Born on this day in San Diego, California, Boston Red Sox slugger Theodore Samuel Williams (1918-2002) grew up wanting "to walk down the street and have people say, 'There goes the greatest hitter who ever lived.'" Many believe he got his wish.
"God gets you to the plate," he said. "But once you’re there, you’re on your own."

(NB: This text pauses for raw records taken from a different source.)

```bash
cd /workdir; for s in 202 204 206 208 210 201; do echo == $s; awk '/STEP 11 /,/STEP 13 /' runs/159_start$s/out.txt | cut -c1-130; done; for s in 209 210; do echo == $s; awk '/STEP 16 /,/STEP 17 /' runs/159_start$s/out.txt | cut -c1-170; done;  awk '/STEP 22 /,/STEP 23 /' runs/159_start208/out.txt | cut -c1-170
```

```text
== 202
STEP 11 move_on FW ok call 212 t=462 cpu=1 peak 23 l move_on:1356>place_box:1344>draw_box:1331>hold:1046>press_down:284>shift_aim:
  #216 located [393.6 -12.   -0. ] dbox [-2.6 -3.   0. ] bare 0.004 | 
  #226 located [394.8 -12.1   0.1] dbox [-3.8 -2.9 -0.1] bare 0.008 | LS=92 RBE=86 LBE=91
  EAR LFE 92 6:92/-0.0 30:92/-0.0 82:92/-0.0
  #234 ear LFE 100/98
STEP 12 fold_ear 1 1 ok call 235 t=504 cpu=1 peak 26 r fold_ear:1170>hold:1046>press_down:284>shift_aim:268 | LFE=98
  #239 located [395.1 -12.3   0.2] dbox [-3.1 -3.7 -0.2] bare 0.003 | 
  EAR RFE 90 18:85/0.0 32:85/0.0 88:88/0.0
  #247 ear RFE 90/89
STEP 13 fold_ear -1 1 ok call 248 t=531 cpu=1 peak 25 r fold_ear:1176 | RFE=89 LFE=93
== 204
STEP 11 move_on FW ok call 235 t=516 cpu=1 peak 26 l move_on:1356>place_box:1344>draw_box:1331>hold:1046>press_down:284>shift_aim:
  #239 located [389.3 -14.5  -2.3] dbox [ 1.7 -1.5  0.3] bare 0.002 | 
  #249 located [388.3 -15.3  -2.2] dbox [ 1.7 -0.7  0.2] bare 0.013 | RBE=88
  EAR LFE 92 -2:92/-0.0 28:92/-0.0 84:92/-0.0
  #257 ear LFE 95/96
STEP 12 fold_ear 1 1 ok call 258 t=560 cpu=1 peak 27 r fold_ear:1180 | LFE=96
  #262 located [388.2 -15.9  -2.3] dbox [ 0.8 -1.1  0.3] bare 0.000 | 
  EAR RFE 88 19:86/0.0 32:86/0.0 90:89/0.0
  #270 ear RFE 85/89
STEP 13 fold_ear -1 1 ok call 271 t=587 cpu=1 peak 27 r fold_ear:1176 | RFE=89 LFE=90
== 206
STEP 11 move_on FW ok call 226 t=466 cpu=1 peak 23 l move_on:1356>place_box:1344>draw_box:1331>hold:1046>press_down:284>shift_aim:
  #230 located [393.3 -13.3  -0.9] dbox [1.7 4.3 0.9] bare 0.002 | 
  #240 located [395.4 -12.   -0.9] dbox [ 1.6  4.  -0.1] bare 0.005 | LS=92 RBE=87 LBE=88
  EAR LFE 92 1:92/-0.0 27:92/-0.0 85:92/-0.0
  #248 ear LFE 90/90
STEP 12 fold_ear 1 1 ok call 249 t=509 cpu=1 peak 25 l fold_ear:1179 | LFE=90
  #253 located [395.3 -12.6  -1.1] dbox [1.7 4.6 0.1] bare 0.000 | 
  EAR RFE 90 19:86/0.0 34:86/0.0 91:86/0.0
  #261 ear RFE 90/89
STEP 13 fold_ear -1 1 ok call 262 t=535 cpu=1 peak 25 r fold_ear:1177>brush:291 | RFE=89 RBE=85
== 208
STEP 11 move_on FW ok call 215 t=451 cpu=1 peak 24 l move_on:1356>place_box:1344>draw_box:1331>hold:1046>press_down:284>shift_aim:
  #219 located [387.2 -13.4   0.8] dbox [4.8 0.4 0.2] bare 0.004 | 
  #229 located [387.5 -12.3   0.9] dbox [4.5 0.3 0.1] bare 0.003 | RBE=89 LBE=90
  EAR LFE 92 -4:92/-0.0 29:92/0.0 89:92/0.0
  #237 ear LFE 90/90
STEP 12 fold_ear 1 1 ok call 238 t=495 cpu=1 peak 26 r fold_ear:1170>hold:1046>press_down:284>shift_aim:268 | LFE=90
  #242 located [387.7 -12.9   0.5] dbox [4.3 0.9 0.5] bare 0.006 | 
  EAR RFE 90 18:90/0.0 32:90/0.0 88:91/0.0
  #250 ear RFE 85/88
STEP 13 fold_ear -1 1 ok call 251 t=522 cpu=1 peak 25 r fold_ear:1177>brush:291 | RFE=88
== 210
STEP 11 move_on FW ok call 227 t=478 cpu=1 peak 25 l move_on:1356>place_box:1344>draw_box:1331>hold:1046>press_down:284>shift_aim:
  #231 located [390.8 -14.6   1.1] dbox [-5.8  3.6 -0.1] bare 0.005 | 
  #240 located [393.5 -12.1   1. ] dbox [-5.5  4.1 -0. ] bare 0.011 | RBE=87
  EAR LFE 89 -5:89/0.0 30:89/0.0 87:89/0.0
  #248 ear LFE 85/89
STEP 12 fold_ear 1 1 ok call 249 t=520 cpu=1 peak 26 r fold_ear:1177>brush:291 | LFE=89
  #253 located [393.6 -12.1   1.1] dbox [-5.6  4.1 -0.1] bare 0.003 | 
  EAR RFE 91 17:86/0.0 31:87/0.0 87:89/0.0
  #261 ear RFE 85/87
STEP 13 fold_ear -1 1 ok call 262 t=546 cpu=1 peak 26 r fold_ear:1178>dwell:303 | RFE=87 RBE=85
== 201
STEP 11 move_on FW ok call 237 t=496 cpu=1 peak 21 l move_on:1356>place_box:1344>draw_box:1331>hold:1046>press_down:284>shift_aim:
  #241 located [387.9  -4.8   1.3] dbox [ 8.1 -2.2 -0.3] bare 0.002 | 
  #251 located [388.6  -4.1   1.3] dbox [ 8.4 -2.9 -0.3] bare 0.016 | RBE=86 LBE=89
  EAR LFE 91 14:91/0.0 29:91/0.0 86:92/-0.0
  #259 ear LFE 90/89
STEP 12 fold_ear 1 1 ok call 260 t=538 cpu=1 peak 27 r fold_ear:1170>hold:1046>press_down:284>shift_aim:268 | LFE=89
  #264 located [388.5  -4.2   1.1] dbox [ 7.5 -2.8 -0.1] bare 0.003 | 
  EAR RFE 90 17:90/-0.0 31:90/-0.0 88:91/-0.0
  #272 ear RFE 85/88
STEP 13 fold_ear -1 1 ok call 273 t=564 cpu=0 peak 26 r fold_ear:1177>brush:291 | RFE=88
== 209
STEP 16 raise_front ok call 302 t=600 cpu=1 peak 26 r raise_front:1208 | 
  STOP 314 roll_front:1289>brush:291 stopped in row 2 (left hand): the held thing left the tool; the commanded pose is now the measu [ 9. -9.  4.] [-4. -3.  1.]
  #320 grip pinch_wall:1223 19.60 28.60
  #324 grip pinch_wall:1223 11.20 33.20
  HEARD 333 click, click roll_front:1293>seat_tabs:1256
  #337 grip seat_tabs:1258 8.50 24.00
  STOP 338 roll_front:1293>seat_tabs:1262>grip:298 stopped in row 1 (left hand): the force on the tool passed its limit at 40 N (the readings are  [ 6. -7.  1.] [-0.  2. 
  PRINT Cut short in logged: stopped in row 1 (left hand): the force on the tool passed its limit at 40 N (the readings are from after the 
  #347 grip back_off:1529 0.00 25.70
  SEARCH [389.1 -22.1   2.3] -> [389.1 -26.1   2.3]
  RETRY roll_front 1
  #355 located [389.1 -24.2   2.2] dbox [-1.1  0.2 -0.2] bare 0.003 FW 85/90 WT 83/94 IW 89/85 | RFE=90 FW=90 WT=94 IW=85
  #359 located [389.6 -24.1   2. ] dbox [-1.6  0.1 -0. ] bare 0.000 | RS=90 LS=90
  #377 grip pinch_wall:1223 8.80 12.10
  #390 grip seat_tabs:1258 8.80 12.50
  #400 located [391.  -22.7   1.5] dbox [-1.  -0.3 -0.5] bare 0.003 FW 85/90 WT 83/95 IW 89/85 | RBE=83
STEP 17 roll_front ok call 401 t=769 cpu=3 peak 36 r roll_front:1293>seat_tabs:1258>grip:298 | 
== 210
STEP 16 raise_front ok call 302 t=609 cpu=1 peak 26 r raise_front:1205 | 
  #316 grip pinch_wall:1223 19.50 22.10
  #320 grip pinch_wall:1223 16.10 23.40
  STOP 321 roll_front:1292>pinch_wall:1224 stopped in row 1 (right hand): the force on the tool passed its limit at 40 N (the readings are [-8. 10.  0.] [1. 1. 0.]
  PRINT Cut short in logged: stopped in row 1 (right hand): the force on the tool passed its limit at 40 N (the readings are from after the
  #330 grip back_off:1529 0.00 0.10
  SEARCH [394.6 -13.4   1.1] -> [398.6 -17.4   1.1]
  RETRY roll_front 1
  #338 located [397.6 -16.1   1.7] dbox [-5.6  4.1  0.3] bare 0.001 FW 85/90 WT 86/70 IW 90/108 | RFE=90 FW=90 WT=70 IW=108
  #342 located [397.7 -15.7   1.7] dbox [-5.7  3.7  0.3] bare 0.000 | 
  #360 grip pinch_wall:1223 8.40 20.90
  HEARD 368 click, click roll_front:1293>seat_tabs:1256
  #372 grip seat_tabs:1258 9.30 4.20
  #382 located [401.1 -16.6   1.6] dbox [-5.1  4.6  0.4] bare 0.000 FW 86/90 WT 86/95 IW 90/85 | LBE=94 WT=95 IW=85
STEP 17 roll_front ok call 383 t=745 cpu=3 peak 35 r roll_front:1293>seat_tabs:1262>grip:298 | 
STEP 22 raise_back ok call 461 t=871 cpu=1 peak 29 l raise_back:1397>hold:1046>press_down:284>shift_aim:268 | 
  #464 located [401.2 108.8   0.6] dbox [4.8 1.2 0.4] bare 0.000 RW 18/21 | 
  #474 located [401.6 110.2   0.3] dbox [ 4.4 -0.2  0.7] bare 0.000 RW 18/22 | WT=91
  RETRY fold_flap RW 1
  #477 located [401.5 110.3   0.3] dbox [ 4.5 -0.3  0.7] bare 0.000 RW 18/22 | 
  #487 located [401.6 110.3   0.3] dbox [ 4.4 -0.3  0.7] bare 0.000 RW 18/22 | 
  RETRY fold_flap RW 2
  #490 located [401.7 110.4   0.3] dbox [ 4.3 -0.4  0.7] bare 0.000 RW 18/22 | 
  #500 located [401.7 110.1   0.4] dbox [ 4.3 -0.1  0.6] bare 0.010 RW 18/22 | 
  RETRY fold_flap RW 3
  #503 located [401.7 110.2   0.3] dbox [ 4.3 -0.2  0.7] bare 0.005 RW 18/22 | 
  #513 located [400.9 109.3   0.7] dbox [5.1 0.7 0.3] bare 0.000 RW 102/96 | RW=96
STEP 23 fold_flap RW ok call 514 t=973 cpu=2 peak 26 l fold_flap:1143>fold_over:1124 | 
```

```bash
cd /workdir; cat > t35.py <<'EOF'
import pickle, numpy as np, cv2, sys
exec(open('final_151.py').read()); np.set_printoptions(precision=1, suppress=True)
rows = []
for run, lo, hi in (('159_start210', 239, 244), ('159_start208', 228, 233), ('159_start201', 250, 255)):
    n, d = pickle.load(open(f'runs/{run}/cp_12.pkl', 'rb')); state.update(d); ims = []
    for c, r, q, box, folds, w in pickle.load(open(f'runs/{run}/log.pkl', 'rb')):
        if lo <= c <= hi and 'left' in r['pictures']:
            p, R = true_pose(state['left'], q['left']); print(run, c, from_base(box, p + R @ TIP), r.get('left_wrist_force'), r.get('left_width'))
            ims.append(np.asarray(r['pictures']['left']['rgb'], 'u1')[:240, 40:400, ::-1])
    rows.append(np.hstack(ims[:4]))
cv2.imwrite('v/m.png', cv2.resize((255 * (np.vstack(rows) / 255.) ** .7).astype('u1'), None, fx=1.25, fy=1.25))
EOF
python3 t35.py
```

Remarkable Williams, known as "the Splendid Splinter" and "the Kid," was a Marine Corps jet fighter pilot who missed three full seasons during World War II (1943-1945). Flying alongside astronaut John Glenn, Williams returned to service as a combat pilot in Korea.
"Set your goal. Stay focused. And you'll succeed," he said.
The slugger made his professional baseball debut in 1936 and closed out his career in 1960 with a home run in his final at bat. He was the last player to break .400, batting .406 in 1941.
Working his art with passionate dedication, "Thumping Theodore" also won two Triple Crowns and six American League batting championships. The great "Number 9" gathered 521 home runs and had a lifetime average of .344.
Throughout his life, Williams was also an unheralded fund-raiser for the Jimmy Fund Clinic, which was founded in 1948 at the Dana-Farber Cancer Institute, one of the world's leading cancer research and treatment centers for both children and adults.
"Baseball is the only field of endeavor where a man can succeed three times out of ten and be considered a good performer," Williams said.